Abstract

Investor-to-state dispute settlement (ISDS) mechanisms are a feature of international investment agreements (IIAs). They give private investors the right to initiate a claim against the State in which they made an investment, seeking redress against violations of an IIA concluded between that State and the investor’s home State. As it is explained in this paper, the current EU policy foresees the inclusion of ISDS in EU IIAs. This raises a number of critical issues, related: i) to the appropriateness of ISDS as a mechanism for the fair administration of justice, ii) to the risks that ISDS may affect public interest (e.g. environmental and health) laws, and iii) to the compatibility of ISDS with EU law. This article describes the framework underlying the inclusion of ISDS in EU IIAs and analyses the abovementioned issues. It discusses the concerns raised, particularly by NGOs, on the potential impact of ISDS on EU and Member States’ regulatory powers.

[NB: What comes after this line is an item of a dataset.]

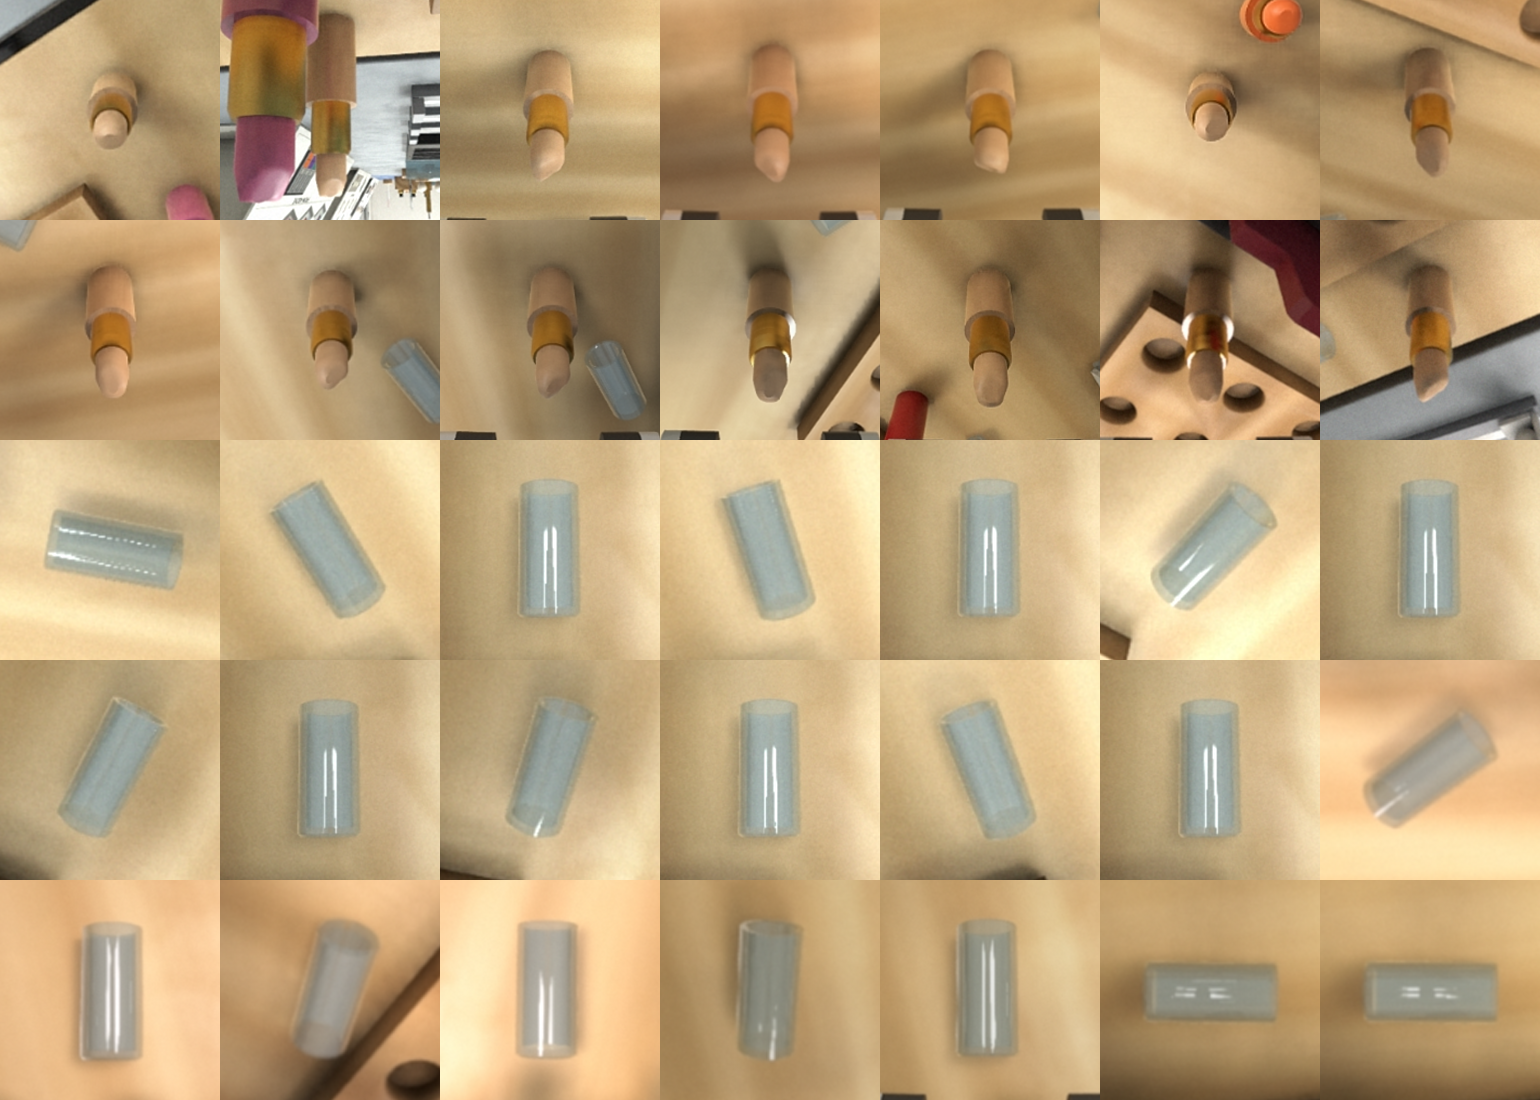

The article outlines the EU policy on ISDS, examines some critical aspects of ISDS as a mechanism for the administration of justice, using the CETA provisions as reference, and illustrates the threats posed by ISDS to environmental and health regulations. It also highlights the challenges in preserving public authorities’ regulatory space in the context of IIAs. Furthermore, this article deals with the compatibility of ISDS with the exclusive jurisdiction of the CJEU and the principle of autonomy of EU law, and concludes with some final remarks.